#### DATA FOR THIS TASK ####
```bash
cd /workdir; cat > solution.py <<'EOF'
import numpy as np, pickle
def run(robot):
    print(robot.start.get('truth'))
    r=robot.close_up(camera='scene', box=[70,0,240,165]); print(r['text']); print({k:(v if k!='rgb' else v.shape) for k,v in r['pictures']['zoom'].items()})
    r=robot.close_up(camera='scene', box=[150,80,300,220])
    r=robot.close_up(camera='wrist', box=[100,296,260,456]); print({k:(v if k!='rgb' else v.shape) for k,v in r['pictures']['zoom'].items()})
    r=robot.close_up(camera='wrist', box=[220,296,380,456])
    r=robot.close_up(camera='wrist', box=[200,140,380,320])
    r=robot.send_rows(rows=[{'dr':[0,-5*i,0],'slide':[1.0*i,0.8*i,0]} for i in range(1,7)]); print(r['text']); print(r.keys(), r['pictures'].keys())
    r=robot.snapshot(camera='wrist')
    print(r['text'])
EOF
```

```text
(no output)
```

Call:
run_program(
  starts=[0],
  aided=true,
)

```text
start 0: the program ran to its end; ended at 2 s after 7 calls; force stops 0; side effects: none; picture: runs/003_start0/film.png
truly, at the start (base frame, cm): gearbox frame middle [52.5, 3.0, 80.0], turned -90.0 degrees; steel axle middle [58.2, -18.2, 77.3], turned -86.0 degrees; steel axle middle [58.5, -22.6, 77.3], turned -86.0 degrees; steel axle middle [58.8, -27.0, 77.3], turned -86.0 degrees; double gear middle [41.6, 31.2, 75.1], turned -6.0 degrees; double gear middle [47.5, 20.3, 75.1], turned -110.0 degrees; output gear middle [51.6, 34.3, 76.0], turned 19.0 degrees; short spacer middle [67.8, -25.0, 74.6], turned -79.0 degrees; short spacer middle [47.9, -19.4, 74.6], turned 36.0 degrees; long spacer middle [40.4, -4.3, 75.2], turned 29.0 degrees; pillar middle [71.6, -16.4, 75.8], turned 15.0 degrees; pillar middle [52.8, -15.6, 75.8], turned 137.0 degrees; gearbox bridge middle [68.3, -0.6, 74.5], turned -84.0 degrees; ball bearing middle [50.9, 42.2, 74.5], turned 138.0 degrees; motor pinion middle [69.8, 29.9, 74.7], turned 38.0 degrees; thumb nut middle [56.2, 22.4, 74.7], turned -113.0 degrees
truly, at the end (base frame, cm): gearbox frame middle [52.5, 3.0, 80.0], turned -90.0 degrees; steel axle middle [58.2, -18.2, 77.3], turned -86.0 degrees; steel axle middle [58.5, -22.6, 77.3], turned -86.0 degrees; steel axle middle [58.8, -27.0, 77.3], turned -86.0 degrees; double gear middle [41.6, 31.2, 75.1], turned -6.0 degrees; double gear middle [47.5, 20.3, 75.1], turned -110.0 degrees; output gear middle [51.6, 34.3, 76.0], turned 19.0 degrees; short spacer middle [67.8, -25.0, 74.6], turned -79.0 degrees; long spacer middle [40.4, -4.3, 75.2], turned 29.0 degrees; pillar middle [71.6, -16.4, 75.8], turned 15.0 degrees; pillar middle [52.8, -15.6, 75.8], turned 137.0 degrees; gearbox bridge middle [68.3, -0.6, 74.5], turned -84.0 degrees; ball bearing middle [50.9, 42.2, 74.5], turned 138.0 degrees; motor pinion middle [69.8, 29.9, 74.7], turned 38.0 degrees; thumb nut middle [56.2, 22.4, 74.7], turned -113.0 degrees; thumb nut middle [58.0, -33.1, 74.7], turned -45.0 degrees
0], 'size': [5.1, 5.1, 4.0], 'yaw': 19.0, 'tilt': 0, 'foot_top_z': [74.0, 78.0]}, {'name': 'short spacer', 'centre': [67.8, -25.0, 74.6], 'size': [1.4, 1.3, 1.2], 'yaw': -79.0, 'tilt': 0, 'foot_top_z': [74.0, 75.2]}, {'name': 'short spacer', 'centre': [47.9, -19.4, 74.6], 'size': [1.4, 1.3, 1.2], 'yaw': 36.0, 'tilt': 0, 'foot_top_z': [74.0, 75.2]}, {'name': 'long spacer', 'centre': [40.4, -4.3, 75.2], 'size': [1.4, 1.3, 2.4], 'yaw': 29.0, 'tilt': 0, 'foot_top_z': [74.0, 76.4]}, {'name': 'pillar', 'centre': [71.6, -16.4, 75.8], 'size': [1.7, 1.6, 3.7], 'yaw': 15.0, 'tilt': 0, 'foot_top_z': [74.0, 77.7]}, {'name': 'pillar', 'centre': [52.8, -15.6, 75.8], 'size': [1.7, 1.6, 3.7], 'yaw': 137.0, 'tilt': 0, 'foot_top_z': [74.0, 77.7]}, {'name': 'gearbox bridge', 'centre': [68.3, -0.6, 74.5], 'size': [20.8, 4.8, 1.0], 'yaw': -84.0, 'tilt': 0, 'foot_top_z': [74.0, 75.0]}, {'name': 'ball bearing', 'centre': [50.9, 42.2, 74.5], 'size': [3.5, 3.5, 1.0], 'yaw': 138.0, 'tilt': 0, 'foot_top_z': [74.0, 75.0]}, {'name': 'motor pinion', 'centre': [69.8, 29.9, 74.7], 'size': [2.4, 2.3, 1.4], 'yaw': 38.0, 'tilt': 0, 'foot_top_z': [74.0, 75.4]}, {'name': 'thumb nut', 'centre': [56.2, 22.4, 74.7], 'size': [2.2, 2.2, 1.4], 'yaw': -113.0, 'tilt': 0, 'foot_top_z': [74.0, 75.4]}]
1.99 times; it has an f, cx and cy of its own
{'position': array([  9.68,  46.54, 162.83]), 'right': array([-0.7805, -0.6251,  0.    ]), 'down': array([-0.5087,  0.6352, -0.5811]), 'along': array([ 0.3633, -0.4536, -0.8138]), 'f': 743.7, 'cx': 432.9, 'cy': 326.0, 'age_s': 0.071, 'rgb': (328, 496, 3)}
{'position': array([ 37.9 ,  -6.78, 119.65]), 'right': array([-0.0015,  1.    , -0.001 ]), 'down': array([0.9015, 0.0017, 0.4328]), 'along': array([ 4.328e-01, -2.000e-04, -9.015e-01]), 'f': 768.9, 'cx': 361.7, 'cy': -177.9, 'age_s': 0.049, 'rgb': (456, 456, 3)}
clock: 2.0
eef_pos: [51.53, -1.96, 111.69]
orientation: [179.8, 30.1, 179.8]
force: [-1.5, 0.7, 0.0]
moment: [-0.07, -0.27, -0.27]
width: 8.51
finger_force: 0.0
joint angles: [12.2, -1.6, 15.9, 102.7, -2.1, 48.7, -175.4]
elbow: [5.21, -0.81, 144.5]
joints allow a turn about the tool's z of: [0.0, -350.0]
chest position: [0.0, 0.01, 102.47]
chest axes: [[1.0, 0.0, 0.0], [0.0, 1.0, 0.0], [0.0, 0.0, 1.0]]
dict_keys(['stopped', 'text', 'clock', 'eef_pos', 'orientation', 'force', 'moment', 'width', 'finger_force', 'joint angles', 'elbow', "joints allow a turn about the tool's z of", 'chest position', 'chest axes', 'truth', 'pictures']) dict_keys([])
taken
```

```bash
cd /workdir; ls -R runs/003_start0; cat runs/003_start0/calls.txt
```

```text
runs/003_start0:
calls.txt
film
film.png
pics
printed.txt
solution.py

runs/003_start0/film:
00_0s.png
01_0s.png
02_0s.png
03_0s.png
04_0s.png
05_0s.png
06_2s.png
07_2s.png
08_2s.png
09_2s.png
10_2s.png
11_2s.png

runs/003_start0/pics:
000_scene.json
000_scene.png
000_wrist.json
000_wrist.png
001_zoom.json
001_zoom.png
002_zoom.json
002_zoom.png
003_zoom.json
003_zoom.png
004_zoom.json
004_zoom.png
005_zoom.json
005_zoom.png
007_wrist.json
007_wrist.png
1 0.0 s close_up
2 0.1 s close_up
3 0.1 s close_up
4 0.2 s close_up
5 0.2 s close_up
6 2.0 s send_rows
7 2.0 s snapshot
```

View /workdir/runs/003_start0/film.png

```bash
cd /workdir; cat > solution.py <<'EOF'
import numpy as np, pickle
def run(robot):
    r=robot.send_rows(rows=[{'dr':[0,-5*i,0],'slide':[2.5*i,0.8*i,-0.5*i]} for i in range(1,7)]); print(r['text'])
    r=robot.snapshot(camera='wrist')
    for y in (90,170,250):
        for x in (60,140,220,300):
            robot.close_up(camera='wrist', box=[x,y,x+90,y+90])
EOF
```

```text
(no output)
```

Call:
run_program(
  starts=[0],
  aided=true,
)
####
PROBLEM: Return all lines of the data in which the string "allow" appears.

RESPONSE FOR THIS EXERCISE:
joints allow a turn about the tool's z of: [0.0, -350.0]
dict_keys(['stopped', 'text', 'clock', 'eef_pos', 'orientation', 'force', 'moment', 'width', 'finger_force', 'joint angles', 'elbow', "joints allow a turn about the tool's z of", 'chest position', 'chest axes', 'truth', 'pictures']) dict_keys([])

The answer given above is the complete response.